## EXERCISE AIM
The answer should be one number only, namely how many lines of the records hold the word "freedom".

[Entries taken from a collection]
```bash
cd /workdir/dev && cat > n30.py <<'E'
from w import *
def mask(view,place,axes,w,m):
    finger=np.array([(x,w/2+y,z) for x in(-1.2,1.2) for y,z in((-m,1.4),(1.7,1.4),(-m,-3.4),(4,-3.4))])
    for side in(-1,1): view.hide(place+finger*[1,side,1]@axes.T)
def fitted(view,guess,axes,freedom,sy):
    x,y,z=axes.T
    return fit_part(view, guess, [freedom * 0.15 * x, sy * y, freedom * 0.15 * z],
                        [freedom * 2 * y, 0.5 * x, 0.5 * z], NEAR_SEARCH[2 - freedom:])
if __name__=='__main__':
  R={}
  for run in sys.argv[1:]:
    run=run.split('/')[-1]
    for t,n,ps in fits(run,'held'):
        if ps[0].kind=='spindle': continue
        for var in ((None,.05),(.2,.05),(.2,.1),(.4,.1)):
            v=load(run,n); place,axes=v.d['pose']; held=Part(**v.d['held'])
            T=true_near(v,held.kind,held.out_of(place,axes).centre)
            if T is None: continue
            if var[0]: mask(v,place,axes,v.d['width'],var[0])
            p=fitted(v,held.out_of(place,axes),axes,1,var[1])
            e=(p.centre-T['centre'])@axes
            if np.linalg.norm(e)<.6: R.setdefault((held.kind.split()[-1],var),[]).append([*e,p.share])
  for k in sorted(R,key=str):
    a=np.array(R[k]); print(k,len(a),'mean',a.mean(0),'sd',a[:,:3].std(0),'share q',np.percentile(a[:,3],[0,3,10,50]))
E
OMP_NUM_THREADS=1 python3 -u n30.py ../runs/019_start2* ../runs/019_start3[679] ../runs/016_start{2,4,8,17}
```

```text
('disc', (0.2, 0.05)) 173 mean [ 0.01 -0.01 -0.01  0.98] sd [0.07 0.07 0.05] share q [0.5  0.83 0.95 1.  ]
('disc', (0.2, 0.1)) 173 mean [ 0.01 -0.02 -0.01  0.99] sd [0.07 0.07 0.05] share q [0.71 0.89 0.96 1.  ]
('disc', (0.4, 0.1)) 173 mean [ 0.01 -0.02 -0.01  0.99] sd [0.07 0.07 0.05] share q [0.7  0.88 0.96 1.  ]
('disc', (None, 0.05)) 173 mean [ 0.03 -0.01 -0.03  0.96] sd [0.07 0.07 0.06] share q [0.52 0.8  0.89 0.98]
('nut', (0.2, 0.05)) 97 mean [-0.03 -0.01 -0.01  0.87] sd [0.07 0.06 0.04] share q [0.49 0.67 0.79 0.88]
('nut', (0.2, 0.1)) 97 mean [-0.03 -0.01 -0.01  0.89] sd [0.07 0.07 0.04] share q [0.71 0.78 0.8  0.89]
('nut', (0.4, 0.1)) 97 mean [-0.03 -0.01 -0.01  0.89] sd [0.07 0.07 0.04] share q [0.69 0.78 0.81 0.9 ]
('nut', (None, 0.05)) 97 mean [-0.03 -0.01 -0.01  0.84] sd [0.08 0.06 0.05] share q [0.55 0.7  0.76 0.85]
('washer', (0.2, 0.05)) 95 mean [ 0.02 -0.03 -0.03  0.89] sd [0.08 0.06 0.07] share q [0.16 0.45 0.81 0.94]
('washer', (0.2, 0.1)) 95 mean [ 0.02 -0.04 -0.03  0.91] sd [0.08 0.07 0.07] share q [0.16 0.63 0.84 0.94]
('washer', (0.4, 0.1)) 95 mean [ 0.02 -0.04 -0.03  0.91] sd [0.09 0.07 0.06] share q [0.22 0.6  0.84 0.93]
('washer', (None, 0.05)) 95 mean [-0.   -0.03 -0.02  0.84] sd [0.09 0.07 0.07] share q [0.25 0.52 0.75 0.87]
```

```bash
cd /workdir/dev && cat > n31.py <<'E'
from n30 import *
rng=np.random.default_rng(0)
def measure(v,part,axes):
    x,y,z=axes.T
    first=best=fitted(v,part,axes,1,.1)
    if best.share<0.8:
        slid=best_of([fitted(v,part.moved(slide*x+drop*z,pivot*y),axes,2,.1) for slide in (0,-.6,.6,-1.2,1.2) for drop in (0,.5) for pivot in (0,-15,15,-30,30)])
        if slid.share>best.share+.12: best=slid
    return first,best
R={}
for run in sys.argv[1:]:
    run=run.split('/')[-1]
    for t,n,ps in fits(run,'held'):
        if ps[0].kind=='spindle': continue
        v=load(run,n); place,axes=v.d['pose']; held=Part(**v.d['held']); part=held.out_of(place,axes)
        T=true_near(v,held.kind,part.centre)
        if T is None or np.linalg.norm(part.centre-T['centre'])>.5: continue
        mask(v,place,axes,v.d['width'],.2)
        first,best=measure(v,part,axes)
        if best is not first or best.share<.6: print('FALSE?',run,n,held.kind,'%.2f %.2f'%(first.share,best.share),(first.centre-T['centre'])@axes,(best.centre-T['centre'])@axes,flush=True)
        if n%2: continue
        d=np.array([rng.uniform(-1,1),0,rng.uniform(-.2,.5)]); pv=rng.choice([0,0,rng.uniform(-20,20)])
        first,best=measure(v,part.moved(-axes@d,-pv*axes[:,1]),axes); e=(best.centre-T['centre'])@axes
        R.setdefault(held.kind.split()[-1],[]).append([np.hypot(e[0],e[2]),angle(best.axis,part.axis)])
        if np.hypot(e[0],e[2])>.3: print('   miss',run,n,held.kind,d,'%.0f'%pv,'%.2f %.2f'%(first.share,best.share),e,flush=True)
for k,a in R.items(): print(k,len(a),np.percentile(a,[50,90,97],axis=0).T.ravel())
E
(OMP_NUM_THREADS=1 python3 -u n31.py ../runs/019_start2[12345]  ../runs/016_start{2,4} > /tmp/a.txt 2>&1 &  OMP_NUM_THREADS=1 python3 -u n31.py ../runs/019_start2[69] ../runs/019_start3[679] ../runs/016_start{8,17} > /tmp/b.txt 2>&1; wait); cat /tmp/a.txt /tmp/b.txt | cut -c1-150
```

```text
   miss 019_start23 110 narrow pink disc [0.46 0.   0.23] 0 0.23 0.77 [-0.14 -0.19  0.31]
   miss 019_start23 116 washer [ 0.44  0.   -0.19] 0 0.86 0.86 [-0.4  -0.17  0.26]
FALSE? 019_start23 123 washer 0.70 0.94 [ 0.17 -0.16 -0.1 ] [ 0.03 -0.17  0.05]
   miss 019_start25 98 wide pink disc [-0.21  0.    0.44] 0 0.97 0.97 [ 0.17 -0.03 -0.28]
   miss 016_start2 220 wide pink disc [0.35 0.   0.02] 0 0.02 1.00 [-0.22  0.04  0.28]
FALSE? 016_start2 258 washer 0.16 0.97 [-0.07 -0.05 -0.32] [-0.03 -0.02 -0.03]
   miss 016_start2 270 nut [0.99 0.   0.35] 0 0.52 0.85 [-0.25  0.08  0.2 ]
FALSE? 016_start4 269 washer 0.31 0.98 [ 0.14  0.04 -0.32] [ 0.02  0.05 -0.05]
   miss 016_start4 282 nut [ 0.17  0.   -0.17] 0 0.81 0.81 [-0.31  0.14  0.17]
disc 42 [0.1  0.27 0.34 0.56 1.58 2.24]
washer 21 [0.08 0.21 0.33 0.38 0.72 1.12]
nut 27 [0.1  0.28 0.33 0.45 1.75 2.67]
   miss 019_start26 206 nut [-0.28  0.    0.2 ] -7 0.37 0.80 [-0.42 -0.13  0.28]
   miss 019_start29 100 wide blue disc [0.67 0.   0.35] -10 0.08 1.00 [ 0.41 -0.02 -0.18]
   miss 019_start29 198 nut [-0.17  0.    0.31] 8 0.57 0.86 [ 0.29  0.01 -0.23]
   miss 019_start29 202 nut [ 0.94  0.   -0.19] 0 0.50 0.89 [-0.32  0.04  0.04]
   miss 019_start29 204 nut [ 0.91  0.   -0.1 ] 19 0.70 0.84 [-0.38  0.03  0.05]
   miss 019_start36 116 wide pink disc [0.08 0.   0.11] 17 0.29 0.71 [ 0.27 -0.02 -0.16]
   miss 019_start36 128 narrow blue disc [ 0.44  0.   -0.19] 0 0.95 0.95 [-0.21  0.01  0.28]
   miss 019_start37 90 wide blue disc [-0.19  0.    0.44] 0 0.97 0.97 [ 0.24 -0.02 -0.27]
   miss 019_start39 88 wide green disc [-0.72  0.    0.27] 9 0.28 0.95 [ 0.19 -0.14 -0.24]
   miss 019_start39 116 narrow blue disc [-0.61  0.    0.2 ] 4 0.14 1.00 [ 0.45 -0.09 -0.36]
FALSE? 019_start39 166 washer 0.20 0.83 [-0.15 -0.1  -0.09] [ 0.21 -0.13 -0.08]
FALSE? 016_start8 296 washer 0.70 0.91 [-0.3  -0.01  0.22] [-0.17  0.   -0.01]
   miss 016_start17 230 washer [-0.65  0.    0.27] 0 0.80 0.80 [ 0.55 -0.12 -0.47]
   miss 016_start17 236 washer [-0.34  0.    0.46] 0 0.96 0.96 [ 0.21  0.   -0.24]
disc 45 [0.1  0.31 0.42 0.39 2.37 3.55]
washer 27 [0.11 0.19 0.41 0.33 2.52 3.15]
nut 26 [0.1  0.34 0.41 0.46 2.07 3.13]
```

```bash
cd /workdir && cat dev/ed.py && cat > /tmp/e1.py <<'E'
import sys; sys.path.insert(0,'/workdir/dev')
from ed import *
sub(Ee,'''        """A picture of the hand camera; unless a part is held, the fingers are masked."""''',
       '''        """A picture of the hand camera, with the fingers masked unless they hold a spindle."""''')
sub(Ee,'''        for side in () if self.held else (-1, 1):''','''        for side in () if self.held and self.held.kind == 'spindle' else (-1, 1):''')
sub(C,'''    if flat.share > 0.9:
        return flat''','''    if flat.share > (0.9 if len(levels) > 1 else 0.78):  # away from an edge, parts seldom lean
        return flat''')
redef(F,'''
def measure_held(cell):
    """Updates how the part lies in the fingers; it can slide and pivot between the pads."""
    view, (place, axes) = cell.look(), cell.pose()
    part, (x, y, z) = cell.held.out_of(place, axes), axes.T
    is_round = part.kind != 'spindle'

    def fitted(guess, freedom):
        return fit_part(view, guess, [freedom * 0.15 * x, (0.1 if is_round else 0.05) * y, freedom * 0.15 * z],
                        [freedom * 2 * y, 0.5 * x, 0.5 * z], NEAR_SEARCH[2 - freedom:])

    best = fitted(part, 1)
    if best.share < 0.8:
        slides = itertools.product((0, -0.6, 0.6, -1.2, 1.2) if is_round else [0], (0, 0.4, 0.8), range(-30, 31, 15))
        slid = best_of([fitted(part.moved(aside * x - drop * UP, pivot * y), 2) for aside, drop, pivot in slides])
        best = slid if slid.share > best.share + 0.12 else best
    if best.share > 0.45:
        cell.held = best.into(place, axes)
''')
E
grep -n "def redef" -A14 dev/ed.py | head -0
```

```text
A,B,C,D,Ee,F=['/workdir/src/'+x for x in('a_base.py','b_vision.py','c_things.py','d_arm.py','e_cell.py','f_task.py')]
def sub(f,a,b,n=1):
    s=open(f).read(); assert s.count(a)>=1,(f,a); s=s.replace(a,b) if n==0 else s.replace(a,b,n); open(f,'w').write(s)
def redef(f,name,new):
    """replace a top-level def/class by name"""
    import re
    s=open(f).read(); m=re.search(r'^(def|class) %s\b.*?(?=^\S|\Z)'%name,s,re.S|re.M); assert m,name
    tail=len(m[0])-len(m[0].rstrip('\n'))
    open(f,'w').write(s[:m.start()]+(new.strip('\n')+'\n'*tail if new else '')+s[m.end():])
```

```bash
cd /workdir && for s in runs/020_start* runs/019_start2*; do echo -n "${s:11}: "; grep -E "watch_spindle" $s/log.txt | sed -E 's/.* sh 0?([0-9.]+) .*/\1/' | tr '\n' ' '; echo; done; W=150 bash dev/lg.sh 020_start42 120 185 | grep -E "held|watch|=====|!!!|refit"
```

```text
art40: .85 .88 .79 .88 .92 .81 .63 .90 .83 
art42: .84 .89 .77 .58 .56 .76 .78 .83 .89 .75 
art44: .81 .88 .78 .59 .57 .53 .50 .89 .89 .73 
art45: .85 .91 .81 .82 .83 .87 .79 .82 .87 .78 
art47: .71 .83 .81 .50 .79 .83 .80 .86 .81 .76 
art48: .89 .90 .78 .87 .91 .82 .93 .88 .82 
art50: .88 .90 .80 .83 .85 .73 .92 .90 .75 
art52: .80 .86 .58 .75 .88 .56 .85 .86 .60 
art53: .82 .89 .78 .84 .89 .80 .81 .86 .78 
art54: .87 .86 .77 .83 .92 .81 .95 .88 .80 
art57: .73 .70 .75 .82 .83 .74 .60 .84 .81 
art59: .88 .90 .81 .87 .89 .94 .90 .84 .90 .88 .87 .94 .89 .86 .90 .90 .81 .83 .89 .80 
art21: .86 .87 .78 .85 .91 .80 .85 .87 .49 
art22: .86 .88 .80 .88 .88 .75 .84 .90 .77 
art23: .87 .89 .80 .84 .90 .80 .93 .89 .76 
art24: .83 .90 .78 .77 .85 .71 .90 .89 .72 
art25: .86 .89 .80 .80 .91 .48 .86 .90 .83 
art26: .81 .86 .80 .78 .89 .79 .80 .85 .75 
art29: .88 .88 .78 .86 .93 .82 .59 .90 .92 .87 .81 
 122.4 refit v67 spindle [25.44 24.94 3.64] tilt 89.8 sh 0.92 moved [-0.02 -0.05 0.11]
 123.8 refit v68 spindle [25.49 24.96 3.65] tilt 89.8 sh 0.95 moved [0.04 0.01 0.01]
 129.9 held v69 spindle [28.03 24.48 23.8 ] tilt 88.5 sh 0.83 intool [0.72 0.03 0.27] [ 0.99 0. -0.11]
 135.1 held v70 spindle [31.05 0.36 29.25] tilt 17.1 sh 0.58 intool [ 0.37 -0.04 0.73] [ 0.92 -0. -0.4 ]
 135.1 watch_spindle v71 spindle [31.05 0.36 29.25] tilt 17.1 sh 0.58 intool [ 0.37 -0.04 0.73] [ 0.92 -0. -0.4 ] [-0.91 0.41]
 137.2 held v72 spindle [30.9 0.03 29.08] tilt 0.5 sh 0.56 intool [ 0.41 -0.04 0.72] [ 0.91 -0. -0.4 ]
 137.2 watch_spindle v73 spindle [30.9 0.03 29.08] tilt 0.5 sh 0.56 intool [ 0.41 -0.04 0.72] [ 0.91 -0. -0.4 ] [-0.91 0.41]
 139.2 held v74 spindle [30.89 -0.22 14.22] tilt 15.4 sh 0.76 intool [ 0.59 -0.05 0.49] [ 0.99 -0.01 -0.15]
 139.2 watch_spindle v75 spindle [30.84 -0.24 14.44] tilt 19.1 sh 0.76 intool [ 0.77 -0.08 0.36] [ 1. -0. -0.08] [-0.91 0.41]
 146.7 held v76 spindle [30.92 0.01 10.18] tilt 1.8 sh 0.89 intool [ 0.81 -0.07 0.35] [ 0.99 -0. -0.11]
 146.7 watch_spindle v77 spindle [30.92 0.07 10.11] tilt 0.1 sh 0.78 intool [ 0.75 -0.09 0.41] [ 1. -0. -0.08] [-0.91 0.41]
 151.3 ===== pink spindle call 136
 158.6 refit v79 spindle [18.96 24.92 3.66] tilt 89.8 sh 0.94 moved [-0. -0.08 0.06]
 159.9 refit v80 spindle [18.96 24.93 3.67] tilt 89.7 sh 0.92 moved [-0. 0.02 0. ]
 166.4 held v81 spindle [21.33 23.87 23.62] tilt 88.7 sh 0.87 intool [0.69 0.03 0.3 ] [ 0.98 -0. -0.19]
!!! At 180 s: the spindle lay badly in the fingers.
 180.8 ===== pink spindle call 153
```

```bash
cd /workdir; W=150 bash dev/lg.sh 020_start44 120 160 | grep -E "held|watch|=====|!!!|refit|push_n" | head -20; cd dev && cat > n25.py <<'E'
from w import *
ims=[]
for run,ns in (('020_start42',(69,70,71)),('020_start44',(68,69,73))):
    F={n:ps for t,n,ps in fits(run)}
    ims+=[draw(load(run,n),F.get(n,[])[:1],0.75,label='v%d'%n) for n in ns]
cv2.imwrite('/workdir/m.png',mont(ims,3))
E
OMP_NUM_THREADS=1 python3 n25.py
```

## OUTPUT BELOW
6